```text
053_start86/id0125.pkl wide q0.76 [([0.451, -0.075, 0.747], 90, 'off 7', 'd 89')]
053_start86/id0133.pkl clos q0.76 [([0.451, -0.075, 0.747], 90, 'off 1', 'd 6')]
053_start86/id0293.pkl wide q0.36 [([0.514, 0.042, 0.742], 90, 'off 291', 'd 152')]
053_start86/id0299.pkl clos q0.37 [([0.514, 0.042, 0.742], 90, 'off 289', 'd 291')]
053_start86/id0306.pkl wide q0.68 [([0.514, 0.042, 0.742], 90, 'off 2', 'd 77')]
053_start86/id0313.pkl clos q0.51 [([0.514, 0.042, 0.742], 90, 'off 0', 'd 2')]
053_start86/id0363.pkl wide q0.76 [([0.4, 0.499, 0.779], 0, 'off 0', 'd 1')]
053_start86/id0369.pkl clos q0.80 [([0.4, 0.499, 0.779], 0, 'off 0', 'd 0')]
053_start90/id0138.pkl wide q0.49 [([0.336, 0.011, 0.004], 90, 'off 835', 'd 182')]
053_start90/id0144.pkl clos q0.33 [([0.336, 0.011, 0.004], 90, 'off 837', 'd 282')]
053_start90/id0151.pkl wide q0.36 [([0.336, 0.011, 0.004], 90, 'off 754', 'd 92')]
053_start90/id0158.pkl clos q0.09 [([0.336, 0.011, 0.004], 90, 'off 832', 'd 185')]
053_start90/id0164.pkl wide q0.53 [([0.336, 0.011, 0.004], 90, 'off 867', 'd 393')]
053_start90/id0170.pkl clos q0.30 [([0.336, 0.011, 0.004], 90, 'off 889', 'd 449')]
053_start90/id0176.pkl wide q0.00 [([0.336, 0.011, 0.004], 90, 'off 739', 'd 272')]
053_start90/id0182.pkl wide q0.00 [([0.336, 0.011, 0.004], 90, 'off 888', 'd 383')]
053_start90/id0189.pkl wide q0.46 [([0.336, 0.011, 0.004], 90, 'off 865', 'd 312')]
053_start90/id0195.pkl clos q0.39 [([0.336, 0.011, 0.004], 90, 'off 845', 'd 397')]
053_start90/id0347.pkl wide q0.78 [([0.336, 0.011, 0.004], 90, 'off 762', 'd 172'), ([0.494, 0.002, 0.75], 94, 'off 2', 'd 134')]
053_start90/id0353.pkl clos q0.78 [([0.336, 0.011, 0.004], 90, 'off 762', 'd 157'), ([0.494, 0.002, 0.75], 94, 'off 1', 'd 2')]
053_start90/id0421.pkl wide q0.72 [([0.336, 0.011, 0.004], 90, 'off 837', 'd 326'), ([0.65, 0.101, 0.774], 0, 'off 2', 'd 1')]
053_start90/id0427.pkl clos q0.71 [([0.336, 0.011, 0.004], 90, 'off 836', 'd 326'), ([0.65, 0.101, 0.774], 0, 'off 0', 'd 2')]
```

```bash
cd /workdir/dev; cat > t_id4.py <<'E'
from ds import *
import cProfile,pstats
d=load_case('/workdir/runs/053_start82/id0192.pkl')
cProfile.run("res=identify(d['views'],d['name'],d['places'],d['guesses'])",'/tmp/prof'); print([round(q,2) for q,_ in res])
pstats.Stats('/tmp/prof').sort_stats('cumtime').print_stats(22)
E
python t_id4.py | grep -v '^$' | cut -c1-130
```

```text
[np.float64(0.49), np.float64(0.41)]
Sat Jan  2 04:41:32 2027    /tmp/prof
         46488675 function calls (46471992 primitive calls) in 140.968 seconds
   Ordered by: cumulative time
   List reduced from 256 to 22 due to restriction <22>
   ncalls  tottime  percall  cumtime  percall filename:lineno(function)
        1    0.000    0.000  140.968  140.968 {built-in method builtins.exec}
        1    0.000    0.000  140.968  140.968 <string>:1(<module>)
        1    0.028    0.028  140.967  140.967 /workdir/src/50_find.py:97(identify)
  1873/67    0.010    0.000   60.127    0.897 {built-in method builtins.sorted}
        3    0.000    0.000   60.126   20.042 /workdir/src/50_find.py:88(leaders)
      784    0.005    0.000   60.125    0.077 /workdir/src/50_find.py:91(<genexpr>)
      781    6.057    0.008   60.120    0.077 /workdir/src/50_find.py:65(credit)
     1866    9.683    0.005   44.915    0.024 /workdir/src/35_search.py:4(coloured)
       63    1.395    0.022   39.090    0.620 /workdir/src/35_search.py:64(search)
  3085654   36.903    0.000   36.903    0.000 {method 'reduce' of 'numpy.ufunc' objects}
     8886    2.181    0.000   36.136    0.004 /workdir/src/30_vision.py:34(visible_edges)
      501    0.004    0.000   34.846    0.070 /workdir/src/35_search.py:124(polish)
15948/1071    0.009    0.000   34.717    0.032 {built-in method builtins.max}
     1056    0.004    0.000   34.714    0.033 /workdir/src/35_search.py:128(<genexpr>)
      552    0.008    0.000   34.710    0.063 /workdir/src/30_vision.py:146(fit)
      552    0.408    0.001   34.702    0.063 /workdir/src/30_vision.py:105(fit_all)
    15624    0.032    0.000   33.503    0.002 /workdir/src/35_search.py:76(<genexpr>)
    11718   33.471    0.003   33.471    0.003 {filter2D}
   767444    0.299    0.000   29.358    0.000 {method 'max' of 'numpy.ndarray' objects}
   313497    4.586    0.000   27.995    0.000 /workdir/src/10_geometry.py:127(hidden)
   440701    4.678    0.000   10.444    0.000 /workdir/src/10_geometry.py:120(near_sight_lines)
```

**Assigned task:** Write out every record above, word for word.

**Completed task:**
```text
053_start86/id0125.pkl wide q0.76 [([0.451, -0.075, 0.747], 90, 'off 7', 'd 89')]
053_start86/id0133.pkl clos q0.76 [([0.451, -0.075, 0.747], 90, 'off 1', 'd 6')]
053_start86/id0293.pkl wide q0.36 [([0.514, 0.042, 0.742], 90, 'off 291', 'd 152')]
053_start86/id0299.pkl clos q0.37 [([0.514, 0.042, 0.742], 90, 'off 289', 'd 291')]
053_start86/id0306.pkl wide q0.68 [([0.514, 0.042, 0.742], 90, 'off 2', 'd 77')]
053_start86/id0313.pkl clos q0.51 [([0.514, 0.042, 0.742], 90, 'off 0', 'd 2')]
053_start86/id0363.pkl wide q0.76 [([0.4, 0.499, 0.779], 0, 'off 0', 'd 1')]
053_start86/id0369.pkl clos q0.80 [([0.4, 0.499, 0.779], 0, 'off 0', 'd 0')]
053_start90/id0138.pkl wide q0.49 [([0.336, 0.011, 0.004], 90, 'off 835', 'd 182')]
053_start90/id0144.pkl clos q0.33 [([0.336, 0.011, 0.004], 90, 'off 837', 'd 282')]
053_start90/id0151.pkl wide q0.36 [([0.336, 0.011, 0.004], 90, 'off 754', 'd 92')]
053_start90/id0158.pkl clos q0.09 [([0.336, 0.011, 0.004], 90, 'off 832', 'd 185')]
053_start90/id0164.pkl wide q0.53 [([0.336, 0.011, 0.004], 90, 'off 867', 'd 393')]
053_start90/id0170.pkl clos q0.30 [([0.336, 0.011, 0.004], 90, 'off 889', 'd 449')]
053_start90/id0176.pkl wide q0.00 [([0.336, 0.011, 0.004], 90, 'off 739', 'd 272')]
053_start90/id0182.pkl wide q0.00 [([0.336, 0.011, 0.004], 90, 'off 888', 'd 383')]
053_start90/id0189.pkl wide q0.46 [([0.336, 0.011, 0.004], 90, 'off 865', 'd 312')]
053_start90/id0195.pkl clos q0.39 [([0.336, 0.011, 0.004], 90, 'off 845', 'd 397')]
053_start90/id0347.pkl wide q0.78 [([0.336, 0.011, 0.004], 90, 'off 762', 'd 172'), ([0.494, 0.002, 0.75], 94, 'off 2', 'd 134')]
053_start90/id0353.pkl clos q0.78 [([0.336, 0.011, 0.004], 90, 'off 762', 'd 157'), ([0.494, 0.002, 0.75], 94, 'off 1', 'd 2')]
053_start90/id0421.pkl wide q0.72 [([0.336, 0.011, 0.004], 90, 'off 837', 'd 326'), ([0.65, 0.101, 0.774], 0, 'off 2', 'd 1')]
053_start90/id0427.pkl clos q0.71 [([0.336, 0.011, 0.004], 90, 'off 836', 'd 326'), ([0.65, 0.101, 0.774], 0, 'off 0', 'd 2')]
```

```bash
cd /workdir/dev; cat > t_id4.py <<'E'
from ds import *
import cProfile,pstats
d=load_case('/workdir/runs/053_start82/id0192.pkl')
cProfile.run("res=identify(d['views'],d['name'],d['places'],d['guesses'])",'/tmp/prof'); print([round(q,2) for q,_ in res])
pstats.Stats('/tmp/prof').sort_stats('cumtime').print_stats(22)
E
python t_id4.py | grep -v '^$' | cut -c1-130
```

```text
[np.float64(0.49), np.float64(0.41)]
Sat Jan  2 04:41:32 2027    /tmp/prof
         46488675 function calls (46471992 primitive calls) in 140.968 seconds
   Ordered by: cumulative time
   List reduced from 256 to 22 due to restriction <22>
   ncalls  tottime  percall  cumtime  percall filename:lineno(function)
        1    0.000    0.000  140.968  140.968 {built-in method builtins.exec}
        1    0.000    0.000  140.968  140.968 <string>:1(<module>)
        1    0.028    0.028  140.967  140.967 /workdir/src/50_find.py:97(identify)
  1873/67    0.010    0.000   60.127    0.897 {built-in method builtins.sorted}
        3    0.000    0.000   60.126   20.042 /workdir/src/50_find.py:88(leaders)
      784    0.005    0.000   60.125    0.077 /workdir/src/50_find.py:91(<genexpr>)
      781    6.057    0.008   60.120    0.077 /workdir/src/50_find.py:65(credit)
     1866    9.683    0.005   44.915    0.024 /workdir/src/35_search.py:4(coloured)
       63    1.395    0.022   39.090    0.620 /workdir/src/35_search.py:64(search)
  3085654   36.903    0.000   36.903    0.000 {method 'reduce' of 'numpy.ufunc' objects}
     8886    2.181    0.000   36.136    0.004 /workdir/src/30_vision.py:34(visible_edges)
      501    0.004    0.000   34.846    0.070 /workdir/src/35_search.py:124(polish)
15948/1071    0.009    0.000   34.717    0.032 {built-in method builtins.max}
     1056    0.004    0.000   34.714    0.033 /workdir/src/35_search.py:128(<genexpr>)
      552    0.008    0.000   34.710    0.063 /workdir/src/30_vision.py:146(fit)
      552    0.408    0.001   34.702    0.063 /workdir/src/30_vision.py:105(fit_all)
    15624    0.032    0.000   33.503    0.002 /workdir/src/35_search.py:76(<genexpr>)
    11718   33.471    0.003   33.471    0.003 {filter2D}
   767444    0.299    0.000   29.358    0.000 {method 'max' of 'numpy.ndarray' objects}
   313497    4.586    0.000   27.995    0.000 /workdir/src/10_geometry.py:127(hidden)
   440701    4.678    0.000   10.444    0.000 /workdir/src/10_geometry.py:120(near_sight_lines)
```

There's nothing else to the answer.